Food safety is an essential aspect of national security that determines a country's ability to ensure not only its economic but also political independence. In this regard, agribusiness development is recognized as a strategic priority in most states. In Russia, it is extremely important to take into account the specificity of regional economic development that predetermines the entire system of risks and threats affecting regional and national food safety.

Problem Statement

In political, economic and social life in Russia, the problem to ensure national food safety remains one of the central issues. Maintenance of national food safety should be considered as the most important condition of sovereignty, economic security, state social stability, its independence in international relations, and implementation of geopolitical strategy. The regional aspect is the most important component of national food safety.

Research Questions

The analysis of the Samara region agribusiness, according to the types of products, was carried out. The dynamics in imports and exports of food and agricultural raw materials in the region was assessed. The population's consumption of food products was studied, and the demand in the agrifood market was estimated. The analysis of dynamics and development in the markets of the main types of regional food products was performed.

Purpose of the Study

The purpose of the study is to analyze the development level of the agrifood sector in a particular Russian region, assess the productivity level of agricultural products and food staples consumption, consider food imports and exports in the region, identify current trends in food market development in the region, and propose activities to increase the level of regional food self-sufficiency..

Research Methods

To answer the research questions, the following methods were used: dialectical, abstract-logical, economic-mathematical, comparative analysis, and research of economic and social processes on the basis of economic-statistical analysis.

Informational background of the research is data of the Federal State Statistics Service of the Russian Federation, the Ministry of Agriculture of the Russian Federation, and the Ministry of Agriculture and Food of the Samara region.

Findings

The smart state agricultural policy of recent years has contributed to the development of Russian agribusiness industry, which received a new impetus as a result of food imports embargo by the Decree of the President of the Russian Federation on 6 August 2014 "On the application of certain special economic measures to ensure the Russian Federation security" ( 2014). Scientists rightly point out that global food safety depends on the policies of different countries, including the European Union ( Bureau & Swinnen, 2018). Due to the fact that food safety has an important role to ensure sustainable development and human well-being, it has become the subject of global policy ( Xu, Hu, Tan, Yang, & Jiang, 2019).

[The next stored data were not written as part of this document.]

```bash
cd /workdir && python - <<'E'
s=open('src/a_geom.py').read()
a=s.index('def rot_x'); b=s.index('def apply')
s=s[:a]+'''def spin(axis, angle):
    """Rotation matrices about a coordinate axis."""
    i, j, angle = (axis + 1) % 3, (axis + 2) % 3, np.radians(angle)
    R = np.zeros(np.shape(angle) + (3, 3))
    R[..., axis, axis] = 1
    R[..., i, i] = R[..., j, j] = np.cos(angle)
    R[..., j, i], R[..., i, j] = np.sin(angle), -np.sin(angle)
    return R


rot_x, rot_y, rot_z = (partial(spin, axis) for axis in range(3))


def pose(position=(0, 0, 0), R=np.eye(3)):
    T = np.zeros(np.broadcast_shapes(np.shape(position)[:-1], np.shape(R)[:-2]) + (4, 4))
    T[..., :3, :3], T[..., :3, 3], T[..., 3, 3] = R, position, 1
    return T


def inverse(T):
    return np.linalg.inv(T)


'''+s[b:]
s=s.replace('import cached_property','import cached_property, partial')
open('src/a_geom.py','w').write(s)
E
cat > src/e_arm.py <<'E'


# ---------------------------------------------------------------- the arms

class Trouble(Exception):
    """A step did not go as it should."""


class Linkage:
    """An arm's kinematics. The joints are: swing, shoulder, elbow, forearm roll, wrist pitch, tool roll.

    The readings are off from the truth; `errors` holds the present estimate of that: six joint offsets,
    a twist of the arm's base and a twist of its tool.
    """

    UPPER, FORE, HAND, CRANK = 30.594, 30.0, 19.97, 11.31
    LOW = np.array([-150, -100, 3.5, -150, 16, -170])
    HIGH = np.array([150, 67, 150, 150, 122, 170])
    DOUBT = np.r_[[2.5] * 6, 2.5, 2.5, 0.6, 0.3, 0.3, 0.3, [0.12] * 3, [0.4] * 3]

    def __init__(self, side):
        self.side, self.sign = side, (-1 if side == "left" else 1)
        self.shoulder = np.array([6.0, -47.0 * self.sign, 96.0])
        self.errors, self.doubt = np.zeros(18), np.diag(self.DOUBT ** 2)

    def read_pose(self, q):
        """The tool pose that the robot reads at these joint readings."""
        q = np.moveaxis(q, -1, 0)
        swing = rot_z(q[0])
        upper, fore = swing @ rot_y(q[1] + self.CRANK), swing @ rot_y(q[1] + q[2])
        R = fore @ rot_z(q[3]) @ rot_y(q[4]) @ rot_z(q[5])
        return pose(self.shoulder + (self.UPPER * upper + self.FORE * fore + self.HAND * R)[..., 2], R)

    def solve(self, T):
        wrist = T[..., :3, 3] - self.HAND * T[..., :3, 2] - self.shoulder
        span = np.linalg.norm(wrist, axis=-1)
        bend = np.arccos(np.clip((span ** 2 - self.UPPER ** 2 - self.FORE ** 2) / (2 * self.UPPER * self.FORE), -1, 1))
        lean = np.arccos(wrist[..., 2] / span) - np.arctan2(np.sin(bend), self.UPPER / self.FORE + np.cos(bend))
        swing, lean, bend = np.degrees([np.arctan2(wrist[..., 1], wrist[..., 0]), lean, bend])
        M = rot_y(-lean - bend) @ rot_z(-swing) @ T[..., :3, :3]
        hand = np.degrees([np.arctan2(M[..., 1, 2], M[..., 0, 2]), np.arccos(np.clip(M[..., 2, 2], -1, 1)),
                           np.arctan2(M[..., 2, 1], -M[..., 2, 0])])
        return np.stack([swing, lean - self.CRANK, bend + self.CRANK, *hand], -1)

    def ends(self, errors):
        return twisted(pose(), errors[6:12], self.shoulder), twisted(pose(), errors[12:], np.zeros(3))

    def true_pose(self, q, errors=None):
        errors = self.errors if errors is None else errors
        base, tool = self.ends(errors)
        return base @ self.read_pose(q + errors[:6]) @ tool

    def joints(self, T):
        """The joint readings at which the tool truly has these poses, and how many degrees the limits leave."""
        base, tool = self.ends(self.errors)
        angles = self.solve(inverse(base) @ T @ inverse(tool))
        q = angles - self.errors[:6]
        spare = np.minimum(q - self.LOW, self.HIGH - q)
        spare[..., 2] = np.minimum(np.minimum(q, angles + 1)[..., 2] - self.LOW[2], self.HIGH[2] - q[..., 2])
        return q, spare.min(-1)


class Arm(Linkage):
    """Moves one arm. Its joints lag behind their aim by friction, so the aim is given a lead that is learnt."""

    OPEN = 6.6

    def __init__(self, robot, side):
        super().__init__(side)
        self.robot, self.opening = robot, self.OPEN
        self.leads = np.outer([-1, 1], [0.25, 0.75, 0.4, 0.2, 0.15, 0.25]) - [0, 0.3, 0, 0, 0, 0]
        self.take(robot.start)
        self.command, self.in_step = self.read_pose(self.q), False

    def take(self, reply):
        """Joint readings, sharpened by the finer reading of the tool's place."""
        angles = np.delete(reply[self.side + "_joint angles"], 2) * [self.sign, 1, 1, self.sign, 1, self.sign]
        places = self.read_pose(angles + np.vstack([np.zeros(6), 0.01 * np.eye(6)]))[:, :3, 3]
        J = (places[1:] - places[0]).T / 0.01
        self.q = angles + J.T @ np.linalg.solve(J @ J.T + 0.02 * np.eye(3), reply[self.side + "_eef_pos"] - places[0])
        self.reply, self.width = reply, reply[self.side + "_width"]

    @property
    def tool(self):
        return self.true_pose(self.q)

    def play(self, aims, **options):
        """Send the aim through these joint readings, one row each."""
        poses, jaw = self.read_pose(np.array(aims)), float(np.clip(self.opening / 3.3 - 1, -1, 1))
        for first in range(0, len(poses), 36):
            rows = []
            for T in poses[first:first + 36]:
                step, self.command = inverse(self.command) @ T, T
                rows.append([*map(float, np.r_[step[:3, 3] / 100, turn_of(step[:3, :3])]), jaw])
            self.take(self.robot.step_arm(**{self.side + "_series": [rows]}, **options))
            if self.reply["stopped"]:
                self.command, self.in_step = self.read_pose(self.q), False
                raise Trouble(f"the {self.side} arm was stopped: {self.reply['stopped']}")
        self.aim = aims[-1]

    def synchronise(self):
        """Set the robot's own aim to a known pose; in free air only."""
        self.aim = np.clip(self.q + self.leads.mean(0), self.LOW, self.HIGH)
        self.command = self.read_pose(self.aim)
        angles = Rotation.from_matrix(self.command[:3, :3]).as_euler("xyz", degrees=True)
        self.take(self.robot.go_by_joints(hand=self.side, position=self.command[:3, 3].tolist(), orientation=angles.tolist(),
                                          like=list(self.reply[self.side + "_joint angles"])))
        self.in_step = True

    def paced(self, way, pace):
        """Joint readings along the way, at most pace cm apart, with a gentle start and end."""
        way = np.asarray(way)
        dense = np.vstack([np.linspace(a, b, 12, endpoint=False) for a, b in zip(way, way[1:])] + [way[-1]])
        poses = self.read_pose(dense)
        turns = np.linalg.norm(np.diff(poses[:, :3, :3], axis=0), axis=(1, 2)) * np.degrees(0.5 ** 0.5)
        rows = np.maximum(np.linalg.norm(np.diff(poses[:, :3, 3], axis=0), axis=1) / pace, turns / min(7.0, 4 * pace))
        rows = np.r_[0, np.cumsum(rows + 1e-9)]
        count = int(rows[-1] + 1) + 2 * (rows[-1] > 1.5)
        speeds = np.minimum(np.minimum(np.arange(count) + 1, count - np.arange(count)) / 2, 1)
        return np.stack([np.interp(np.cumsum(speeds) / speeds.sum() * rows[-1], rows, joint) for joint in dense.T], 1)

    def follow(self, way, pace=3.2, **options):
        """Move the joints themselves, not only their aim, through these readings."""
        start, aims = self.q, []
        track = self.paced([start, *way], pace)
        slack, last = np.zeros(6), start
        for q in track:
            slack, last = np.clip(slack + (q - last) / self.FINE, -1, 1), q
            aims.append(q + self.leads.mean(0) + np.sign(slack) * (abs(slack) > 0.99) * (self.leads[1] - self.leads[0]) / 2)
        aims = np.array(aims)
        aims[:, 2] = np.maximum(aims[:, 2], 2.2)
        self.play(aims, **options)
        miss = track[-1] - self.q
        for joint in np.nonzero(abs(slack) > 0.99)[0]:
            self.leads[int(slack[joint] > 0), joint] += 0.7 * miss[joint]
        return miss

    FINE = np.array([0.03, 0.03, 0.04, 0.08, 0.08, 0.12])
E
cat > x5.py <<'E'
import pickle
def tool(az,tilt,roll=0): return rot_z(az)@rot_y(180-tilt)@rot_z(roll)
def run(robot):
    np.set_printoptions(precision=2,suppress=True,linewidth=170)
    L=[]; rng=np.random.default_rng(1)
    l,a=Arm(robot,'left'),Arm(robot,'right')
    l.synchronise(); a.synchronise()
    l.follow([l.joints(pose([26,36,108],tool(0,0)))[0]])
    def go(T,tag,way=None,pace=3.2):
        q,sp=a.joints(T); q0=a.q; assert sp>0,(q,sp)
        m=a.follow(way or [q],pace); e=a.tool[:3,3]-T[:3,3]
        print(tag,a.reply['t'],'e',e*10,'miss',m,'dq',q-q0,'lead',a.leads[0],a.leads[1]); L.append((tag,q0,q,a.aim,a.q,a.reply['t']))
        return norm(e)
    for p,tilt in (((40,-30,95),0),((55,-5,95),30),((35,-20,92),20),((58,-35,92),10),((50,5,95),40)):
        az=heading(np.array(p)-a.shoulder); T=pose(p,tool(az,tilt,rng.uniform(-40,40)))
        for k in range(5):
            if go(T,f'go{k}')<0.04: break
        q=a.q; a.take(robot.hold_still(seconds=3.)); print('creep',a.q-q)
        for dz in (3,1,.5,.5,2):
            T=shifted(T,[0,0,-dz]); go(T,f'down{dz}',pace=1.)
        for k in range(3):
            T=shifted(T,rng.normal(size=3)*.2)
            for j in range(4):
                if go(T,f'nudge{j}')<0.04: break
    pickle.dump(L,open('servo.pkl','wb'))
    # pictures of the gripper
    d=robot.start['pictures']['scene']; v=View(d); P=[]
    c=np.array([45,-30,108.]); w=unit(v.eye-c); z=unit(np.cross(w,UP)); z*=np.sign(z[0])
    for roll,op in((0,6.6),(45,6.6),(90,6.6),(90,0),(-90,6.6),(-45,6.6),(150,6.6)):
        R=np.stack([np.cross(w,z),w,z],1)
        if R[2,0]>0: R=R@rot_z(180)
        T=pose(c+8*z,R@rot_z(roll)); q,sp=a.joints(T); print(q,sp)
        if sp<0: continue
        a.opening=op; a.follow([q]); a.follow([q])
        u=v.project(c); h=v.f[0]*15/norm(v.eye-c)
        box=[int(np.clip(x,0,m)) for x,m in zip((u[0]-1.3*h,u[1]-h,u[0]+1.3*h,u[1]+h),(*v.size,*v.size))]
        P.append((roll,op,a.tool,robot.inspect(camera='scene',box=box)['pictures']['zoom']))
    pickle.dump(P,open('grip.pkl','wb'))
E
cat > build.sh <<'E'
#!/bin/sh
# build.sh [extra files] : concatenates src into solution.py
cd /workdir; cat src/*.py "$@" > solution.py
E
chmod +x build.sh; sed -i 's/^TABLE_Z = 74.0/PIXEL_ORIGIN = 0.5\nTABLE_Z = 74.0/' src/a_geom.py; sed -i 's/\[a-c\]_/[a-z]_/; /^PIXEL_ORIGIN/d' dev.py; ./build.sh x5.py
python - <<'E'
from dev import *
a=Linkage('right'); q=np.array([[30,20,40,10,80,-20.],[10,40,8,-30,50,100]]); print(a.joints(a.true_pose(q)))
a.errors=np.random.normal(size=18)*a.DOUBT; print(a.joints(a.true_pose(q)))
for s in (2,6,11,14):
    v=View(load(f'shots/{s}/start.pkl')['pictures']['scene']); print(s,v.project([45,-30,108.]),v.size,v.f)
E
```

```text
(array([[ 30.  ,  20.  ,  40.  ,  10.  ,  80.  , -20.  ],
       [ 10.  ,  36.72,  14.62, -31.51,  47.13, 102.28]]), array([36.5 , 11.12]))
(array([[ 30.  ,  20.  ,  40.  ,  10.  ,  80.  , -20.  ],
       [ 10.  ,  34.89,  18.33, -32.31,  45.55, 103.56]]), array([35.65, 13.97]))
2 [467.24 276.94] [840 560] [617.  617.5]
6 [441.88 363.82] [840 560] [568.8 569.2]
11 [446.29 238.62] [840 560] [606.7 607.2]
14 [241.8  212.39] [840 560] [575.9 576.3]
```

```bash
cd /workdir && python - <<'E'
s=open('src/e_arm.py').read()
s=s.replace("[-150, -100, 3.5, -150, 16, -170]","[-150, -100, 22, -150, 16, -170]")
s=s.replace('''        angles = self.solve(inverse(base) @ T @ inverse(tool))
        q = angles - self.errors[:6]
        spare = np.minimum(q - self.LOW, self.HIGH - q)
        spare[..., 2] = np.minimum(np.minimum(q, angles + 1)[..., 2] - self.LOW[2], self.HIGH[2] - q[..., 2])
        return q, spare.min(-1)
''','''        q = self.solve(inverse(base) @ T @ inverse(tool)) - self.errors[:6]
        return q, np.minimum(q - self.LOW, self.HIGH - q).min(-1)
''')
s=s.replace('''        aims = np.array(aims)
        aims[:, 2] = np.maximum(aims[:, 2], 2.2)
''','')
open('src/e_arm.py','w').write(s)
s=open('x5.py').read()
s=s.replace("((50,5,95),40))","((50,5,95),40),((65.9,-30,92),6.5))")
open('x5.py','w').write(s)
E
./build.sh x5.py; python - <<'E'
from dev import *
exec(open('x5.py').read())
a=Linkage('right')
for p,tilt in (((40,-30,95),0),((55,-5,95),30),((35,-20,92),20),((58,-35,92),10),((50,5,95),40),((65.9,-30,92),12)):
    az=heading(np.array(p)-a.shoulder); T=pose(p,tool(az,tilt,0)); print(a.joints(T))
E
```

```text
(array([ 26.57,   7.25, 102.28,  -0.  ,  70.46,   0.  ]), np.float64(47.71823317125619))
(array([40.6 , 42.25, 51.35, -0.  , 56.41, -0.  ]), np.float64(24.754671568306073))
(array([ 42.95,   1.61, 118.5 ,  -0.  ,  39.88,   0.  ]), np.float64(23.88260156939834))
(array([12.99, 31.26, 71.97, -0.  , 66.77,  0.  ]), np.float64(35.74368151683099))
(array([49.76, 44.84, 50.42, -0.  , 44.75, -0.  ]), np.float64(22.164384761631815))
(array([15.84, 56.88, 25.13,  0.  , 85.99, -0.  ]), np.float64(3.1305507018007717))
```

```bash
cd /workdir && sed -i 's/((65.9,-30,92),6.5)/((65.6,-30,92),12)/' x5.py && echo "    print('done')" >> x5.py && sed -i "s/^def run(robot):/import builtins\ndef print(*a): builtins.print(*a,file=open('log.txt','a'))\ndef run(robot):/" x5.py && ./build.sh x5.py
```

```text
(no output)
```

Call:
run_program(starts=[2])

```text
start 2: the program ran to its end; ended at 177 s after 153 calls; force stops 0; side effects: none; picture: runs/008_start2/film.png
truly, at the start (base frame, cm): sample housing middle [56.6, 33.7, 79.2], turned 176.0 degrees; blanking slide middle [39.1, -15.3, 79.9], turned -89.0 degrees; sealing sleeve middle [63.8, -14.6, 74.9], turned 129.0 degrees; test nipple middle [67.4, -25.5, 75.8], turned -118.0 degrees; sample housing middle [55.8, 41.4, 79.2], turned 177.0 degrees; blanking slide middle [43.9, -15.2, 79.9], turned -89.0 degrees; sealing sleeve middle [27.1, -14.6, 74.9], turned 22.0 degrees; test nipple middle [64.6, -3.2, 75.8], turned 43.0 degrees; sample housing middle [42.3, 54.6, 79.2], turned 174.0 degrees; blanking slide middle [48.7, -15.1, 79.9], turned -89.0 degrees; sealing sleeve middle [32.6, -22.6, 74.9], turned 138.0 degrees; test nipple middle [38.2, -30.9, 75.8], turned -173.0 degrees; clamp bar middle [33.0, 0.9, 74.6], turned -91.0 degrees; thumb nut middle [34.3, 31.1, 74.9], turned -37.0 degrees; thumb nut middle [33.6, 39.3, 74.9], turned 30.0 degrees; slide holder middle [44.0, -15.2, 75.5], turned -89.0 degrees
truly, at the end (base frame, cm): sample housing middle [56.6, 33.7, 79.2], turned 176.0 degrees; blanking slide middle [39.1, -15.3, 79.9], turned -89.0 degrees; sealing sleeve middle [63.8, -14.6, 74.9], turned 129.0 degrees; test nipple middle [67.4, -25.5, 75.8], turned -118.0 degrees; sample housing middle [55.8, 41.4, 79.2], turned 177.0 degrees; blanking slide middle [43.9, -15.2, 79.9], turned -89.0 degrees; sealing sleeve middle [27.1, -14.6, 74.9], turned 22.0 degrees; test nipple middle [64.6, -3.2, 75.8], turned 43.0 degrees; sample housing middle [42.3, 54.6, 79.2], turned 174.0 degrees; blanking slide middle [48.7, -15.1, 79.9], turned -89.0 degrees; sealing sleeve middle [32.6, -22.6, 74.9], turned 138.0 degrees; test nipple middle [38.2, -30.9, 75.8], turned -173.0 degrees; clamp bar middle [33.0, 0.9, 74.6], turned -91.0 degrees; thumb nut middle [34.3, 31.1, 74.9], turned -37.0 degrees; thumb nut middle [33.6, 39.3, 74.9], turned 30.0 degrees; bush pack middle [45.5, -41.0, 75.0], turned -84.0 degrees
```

Over the past five years, our country has reduced food imports by 31.2%, that is to say, from 43.3 billion dollars in 2013 to 29.8 billion dollars in 2018. Russia has reached and exceeded the threshold requirements of the Doctrine of food safety for a number of key food products due to the implementation of the imports substitution policy ( Ministry of Agriculture of the Russian Federation, 2019). Grain and grain legume crops share of domestic production in total resources in the national market, according to the results of 2018, amounted to 99.4%, which is above the threshold requirement of the Doctrine by 4.4 points, sugar - to 95.7% versus 80%, vegetable oil - to 81.5% versus 80%, meat and meat products – to 92.8% versus 85%. As to potatoes, the indicator is almost equal to the target level of 95% ( 94.7% in 2018). As to milk, dairy products and salt, there is some lag behind the food safety values. However, it is planned that the positive trend in the dairy industry will allow to achieve the expected targets over the next 8 years ( Vesti Economy, 2019).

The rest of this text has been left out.